Le PSOE sera le parti le plus voté en Mai 2023 aux élections municipales avec une avance de six points sur le PP.

Le CIS ne ventile pas les résultats par ville, mais prévoit le nombre de voix que chaque parti remportera dans l’ensemble des élections locales. Le résultat est que les socialistes l’emporteront avec 32,8% des voix.

Le PSOE battra le PP lors des prochaines élections municipales, selon le macro-sondage publié ce vendredi par le Centro de Investigaciones Sociológicas, qui a fait une estimation de ce que sera la situation nationale lors de ces élections. Le CIS ne ventile pas les résultats par ville, mais prévoit le nombre de voix que chaque parti remportera dans l’ensemble des élections locales. Le résultat est que les socialistes l’emporteront avec 32,8% des voix, soit six points de plus que le PP.

La macro-enquête publiée par le CIS a réalisé 5 557 interviews dans les 17 communautés autonomes, Ceuta et Melilla. Son objectif était de tester les opinions des citoyens sur la politique municipale : leurs principales préoccupations au niveau local, leur satisfaction à l’égard de leurs dirigeants les plus proches et leurs intentions de vote.

Cette dernière question laisse le PSOE vainqueur avec 32,8% des voix devant le PP, qui prendrait à 26,8%. Cette distance est plus importante que celle qui sépare les deux partis lorsque l’estimation porte sur les élections générales, qui sont également incluses dans ce baromètre et qui laissent les socialistes avec un avantage de seulement 3,4 points.
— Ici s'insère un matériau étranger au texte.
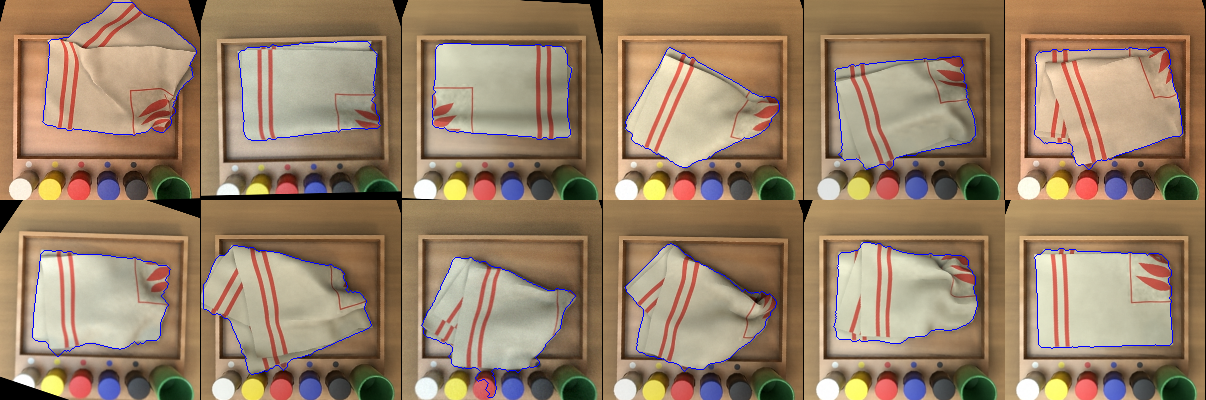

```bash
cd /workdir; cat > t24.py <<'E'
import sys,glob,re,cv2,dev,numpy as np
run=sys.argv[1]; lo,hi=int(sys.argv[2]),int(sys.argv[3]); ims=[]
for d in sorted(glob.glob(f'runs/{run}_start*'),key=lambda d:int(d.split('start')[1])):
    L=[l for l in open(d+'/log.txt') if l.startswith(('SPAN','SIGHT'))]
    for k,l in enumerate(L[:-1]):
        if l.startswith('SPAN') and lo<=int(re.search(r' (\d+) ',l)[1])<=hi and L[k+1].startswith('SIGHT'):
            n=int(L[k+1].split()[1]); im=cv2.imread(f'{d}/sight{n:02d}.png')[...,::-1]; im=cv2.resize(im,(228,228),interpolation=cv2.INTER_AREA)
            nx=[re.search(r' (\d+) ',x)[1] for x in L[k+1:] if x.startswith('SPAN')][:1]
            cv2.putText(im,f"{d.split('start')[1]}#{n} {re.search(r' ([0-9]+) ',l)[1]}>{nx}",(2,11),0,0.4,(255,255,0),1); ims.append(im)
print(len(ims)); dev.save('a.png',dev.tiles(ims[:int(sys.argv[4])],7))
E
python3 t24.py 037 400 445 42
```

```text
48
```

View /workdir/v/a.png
Lors des élections municipales de 2019, le PSOE a remporté un total de 29,3 % des voix, ce qui signifie qu’il serait désormais en avance de plus de trois points selon le CIS. Le PP, quant à lui, a obtenu 22,2% des voix, il connaîtrait donc une amélioration de près de cinq points.

Selon l’estimation des élections municipales, UNO Podemos serait le troisième parti le plus voté en mai prochain et obtiendrait 8,7% des bulletins de vote, tandis que Vox n’obtiendrait que 5,9%. En dessous, l’ERC (catalan gauche) obtiendra 3 % des voix, devant les 2,3 % de Ciudadanos (Macronistes). En dessous de 2%, on trouve Compromís (Valence gauche ) (1,6%), Junts per Cat  (catalan droite) (1,5%) et PNV (Euskadi droite) (1,4%).

Le tableau national des élections municipales diffère sur certains points de l’estimation des élections générales, que le CIS a également incluse dans cette macro-enquête. Ici, l’écart entre le PSOE et le PP se réduit car, bien que les socialistes aient gagné deux dixièmes de point au cours des deux dernières semaines, le PP a réussi à se redresser et a gagné huit dixièmes, pour atteindre 29,5% des voix.

Le CIS a inclus dans ce baromètre des questions liées à la politique locale, telles que ce qui pèse le plus dans la décision de voter. Sur ce point, 53,3% disent qu’ils attachent plus d’importance au candidat spécifique qui se présente qu’au parti (37,3%), et 50,3% disent qu’ils décideront de leur vote sur la base des questions municipales, contre 31,9% qui disent que les questions nationales et celles liées à la communauté autonome pèseront plus lourd.

En général, 44% des personnes interrogées pensent que leur maire fait un bon travail, et 8,6% qu’il fait un très bon travail. En revanche, 23% ont déclaré que leur performance était mauvaise et 10,8% qu’elle était très mauvaise.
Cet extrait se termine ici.